I firmly grasp her arm and propell us back along the road, hoping we aren’t eaten alive, and our friendly companion joins us limply loping alongside as the danger has passed, and as we speed back to the safety of stone-built Hampi Bazaar.
Finally back in the stony streets amongst the hustle bustle of pre-dawn Hindi community we stop.
Stupid rough guide.
A rickshaw driver approaches us and our dog and convinces us to go watch sunrise at a temple about 7 km’s away, and because there’s no way we’re waking up again this early tomorrow, and there’s no way we’re going to die the ignoble death of being devoured by those damned dogs and because we want to see the damn sun rise over this damn beautiful land we agree and so we’re off.
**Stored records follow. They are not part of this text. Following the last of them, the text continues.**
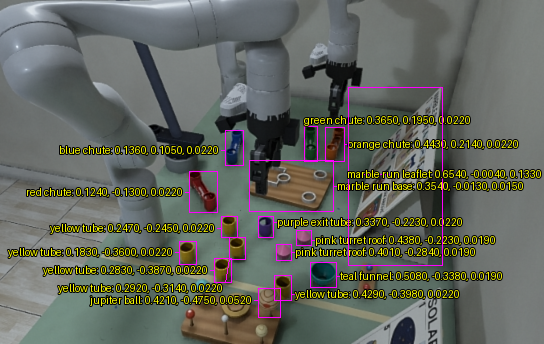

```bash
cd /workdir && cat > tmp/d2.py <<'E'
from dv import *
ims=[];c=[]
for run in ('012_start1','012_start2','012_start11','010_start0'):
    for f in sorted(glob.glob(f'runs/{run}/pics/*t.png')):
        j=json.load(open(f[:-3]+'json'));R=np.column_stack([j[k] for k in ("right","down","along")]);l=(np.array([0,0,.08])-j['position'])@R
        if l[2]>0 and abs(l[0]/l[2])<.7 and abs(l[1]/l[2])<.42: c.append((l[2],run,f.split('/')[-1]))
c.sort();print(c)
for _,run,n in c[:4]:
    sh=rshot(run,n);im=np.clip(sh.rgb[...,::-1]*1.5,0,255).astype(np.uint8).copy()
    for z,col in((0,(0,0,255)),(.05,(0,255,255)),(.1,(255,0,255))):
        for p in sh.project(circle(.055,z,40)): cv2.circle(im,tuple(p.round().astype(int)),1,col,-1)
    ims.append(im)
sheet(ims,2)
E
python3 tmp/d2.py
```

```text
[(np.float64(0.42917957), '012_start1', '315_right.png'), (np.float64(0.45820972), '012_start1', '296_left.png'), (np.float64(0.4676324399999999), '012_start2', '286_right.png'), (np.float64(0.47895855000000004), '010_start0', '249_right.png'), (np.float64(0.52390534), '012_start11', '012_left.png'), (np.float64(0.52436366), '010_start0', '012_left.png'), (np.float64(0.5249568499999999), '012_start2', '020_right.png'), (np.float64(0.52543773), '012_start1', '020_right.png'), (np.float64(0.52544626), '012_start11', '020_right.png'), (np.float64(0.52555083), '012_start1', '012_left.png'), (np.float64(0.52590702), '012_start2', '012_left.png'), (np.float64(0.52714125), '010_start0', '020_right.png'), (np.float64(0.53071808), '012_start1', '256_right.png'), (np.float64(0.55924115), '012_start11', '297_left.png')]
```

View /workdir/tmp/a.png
It was the best sunrise I have ever seen. From the top of an ancient temple we survey Hampi’s boulder strewn landscape, there are no hills exactly, just massive boulders laid on top of each other, somehow stacked together to reach gigantic heights, sporadically separated by ancient remains rising in the foreground and distance and with stretches of verdant palm trees standing in valleys between the giant boulder hill mountain things.
The boulders have been weathered by the wind and all the peaks of the boulder hill mountain things appear to be man-made, in that massive stones of different sizes seem to precariously balance one on top of each other in the most improbable, unnatural and beautifully crazy formations I have ever seen.
The sun rose, literally red as a rose, and seemed more like the rising moon then the sun, as we could stare straight at it.
A monkey appeared and our rickshaw driver said: “Good morning, Hannumon” the name of the Monkey God who’s territory we’re in. The monkey looked at us and almost seemed to nod, as behind it the red sun slowly topped the horizon, a perfect blood-red coin, the landscape illuminated to create the most intensely, inexpressibly, indubitably sublime sunrise I have ever had the pleasure to witness.